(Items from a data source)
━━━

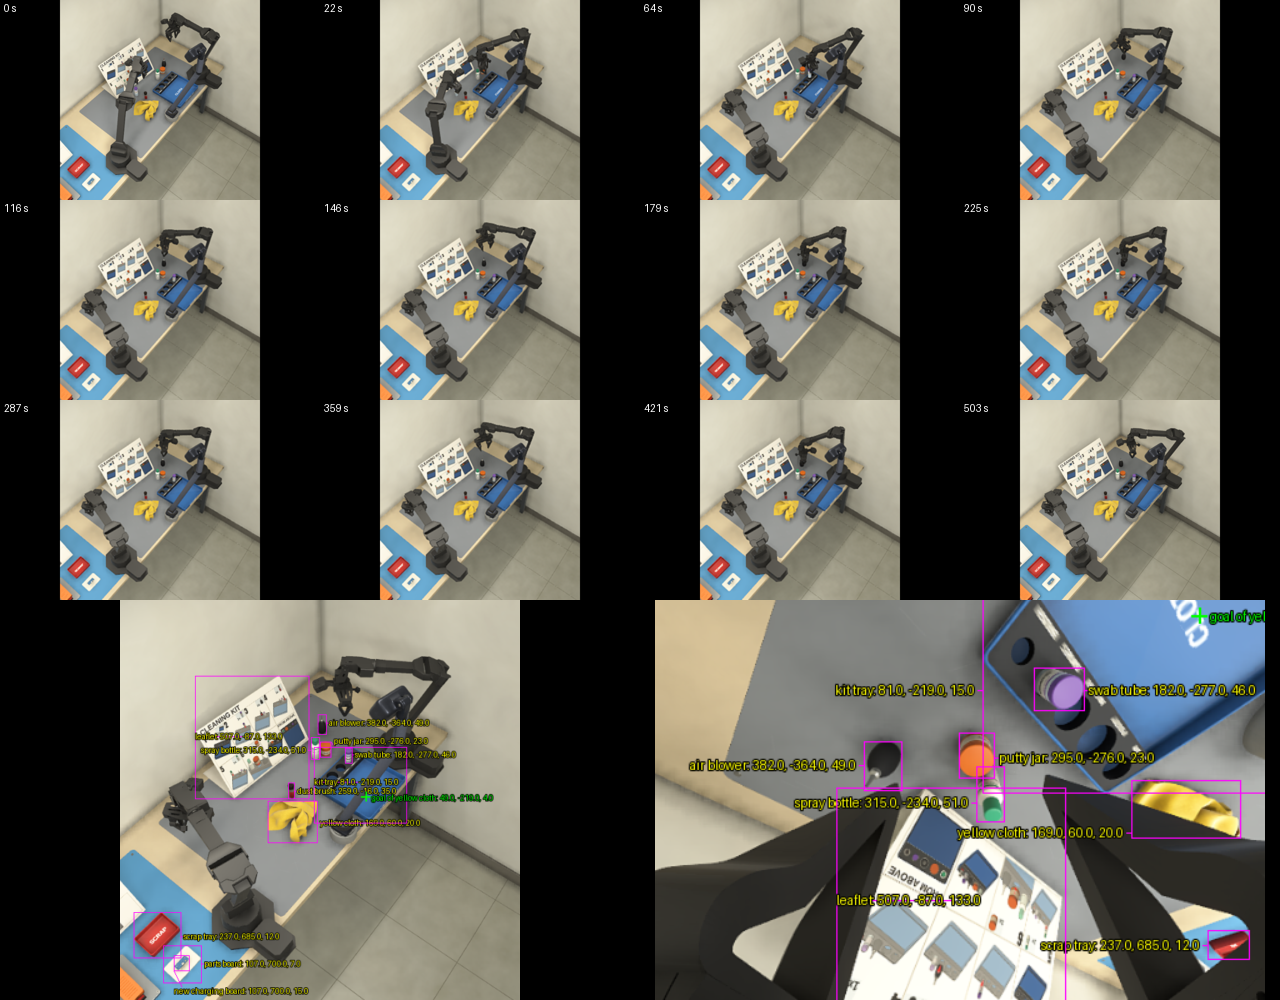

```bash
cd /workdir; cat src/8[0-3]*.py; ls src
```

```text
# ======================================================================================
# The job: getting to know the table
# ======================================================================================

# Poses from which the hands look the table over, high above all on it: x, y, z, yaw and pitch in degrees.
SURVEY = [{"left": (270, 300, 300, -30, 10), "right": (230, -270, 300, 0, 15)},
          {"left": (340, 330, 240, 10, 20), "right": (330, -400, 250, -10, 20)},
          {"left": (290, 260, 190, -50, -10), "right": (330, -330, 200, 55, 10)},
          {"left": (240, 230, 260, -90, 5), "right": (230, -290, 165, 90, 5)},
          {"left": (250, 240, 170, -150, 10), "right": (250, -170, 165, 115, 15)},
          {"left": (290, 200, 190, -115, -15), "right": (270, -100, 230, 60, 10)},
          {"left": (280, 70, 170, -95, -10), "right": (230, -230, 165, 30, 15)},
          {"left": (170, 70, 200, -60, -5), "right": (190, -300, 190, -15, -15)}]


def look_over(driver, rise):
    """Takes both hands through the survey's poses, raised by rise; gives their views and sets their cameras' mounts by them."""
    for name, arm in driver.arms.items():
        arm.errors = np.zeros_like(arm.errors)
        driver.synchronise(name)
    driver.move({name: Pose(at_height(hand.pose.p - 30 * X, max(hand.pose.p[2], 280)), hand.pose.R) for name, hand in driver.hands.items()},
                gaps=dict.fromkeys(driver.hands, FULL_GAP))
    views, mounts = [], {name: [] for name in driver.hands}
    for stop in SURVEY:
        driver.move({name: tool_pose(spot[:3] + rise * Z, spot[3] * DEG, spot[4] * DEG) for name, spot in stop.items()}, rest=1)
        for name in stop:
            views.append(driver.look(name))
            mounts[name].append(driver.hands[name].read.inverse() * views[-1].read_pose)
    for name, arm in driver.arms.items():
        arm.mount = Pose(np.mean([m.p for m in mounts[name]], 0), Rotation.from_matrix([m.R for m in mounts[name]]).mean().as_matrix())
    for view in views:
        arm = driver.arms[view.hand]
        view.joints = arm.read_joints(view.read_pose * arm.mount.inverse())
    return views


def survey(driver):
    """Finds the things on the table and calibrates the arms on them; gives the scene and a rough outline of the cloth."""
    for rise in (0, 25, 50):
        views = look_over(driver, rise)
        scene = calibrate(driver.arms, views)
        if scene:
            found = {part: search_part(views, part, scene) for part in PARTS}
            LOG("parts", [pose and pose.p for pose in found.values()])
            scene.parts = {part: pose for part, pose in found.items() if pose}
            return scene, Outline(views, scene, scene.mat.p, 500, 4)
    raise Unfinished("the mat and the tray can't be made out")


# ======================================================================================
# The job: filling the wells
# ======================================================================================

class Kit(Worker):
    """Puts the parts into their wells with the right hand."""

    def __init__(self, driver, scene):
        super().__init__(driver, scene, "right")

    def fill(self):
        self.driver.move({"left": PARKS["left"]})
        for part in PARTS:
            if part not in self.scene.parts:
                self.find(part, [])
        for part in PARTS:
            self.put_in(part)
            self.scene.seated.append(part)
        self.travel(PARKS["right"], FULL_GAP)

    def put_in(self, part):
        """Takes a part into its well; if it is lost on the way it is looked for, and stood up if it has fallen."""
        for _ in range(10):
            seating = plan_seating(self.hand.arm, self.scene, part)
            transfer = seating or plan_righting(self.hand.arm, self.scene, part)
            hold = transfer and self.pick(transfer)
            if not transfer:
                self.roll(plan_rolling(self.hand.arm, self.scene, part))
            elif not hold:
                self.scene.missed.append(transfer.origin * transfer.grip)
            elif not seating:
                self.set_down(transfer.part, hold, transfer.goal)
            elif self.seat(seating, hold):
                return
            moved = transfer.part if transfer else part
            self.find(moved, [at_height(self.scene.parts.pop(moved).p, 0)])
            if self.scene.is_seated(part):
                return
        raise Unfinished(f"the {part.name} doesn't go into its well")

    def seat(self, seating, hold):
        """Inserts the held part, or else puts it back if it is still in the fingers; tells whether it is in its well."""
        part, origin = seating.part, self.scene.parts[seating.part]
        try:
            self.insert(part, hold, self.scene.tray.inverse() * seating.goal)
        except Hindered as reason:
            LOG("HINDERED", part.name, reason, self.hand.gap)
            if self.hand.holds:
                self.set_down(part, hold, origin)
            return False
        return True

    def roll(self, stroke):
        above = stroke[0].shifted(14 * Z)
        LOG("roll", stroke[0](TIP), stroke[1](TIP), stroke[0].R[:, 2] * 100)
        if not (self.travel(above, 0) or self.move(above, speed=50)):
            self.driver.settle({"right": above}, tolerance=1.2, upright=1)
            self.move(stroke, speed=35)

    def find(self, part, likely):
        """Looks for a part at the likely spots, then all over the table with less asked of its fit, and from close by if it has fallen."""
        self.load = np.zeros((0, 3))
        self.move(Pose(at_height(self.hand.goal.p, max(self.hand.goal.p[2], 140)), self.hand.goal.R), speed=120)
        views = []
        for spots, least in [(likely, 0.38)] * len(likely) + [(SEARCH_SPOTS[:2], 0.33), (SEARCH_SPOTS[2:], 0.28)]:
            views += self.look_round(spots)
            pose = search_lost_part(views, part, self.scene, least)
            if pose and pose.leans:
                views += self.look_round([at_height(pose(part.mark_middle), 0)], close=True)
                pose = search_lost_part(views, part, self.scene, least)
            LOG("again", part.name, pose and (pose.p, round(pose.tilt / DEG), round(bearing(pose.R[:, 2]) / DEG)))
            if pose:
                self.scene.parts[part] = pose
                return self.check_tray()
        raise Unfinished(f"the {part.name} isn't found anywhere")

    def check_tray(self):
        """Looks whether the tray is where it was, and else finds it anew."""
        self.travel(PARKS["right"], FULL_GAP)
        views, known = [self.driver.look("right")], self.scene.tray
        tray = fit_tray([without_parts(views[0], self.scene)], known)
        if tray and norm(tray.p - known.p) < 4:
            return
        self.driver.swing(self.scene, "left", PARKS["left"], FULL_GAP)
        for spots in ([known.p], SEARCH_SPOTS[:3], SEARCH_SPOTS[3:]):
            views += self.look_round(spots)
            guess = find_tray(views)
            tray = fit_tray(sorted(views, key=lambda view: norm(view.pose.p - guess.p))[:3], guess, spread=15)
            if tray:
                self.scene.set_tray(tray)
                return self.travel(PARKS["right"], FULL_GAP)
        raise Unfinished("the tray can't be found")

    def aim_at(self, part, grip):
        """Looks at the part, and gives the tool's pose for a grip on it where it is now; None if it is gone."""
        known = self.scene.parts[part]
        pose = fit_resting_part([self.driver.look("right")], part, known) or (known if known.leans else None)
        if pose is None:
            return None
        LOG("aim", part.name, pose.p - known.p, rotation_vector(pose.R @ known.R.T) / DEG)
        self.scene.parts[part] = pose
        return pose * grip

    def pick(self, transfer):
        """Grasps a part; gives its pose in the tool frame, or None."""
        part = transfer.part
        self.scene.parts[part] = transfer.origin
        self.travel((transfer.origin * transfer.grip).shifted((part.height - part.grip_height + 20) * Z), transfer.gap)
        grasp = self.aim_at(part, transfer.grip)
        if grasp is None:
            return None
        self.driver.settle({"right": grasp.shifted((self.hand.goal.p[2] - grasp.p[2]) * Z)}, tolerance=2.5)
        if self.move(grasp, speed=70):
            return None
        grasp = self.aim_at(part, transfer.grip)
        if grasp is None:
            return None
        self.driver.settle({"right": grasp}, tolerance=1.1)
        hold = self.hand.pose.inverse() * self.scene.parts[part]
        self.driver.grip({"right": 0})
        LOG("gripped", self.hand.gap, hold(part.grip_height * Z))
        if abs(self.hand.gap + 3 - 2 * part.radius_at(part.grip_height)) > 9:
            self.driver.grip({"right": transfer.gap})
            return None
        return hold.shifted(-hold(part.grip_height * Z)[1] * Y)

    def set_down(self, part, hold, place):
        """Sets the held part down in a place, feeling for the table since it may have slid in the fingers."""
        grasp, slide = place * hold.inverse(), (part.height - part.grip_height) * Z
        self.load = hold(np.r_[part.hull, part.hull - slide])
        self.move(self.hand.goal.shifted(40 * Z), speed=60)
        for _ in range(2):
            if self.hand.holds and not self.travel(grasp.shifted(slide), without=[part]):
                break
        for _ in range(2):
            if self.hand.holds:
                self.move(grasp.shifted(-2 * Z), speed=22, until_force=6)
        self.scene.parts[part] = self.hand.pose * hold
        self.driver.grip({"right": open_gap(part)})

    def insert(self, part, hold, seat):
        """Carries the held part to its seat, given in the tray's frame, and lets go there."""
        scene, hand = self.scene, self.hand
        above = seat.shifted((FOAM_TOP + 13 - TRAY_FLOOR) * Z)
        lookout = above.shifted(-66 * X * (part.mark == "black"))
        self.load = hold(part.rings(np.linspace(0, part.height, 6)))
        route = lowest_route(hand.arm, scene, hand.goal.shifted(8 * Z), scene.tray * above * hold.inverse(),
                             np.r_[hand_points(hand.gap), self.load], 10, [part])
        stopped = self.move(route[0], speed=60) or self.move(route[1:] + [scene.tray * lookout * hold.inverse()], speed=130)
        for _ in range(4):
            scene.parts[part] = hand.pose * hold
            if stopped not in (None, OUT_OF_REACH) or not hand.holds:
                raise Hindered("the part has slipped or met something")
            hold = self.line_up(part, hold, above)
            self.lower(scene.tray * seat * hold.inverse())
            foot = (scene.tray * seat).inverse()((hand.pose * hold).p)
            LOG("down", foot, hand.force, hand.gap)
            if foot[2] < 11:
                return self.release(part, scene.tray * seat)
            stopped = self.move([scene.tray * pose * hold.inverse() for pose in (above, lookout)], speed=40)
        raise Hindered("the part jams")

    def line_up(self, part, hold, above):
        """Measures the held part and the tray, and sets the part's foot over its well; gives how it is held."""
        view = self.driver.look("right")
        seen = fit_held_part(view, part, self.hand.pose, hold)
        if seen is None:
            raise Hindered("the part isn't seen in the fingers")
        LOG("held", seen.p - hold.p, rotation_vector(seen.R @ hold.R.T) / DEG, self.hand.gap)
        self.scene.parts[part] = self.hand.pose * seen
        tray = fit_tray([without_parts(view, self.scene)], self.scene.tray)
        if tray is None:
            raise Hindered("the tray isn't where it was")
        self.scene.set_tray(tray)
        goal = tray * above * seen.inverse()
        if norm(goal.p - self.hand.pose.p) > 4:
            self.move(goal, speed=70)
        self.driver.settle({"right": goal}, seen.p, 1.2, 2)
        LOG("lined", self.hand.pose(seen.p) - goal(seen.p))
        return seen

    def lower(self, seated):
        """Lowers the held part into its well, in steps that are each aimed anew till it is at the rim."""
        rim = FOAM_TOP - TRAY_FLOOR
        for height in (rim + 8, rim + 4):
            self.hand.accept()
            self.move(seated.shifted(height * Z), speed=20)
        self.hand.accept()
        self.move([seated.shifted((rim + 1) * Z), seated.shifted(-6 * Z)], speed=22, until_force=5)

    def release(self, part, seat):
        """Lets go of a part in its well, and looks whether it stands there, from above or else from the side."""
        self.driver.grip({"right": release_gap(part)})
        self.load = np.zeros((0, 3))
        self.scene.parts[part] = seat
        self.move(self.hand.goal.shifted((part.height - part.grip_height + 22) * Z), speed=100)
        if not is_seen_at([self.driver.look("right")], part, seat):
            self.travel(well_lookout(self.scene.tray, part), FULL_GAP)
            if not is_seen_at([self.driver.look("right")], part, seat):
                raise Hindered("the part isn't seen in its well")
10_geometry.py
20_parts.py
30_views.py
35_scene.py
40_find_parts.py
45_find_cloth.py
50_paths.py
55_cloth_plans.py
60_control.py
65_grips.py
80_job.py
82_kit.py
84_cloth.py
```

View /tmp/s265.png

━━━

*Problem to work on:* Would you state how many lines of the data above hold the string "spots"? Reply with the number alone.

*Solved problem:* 5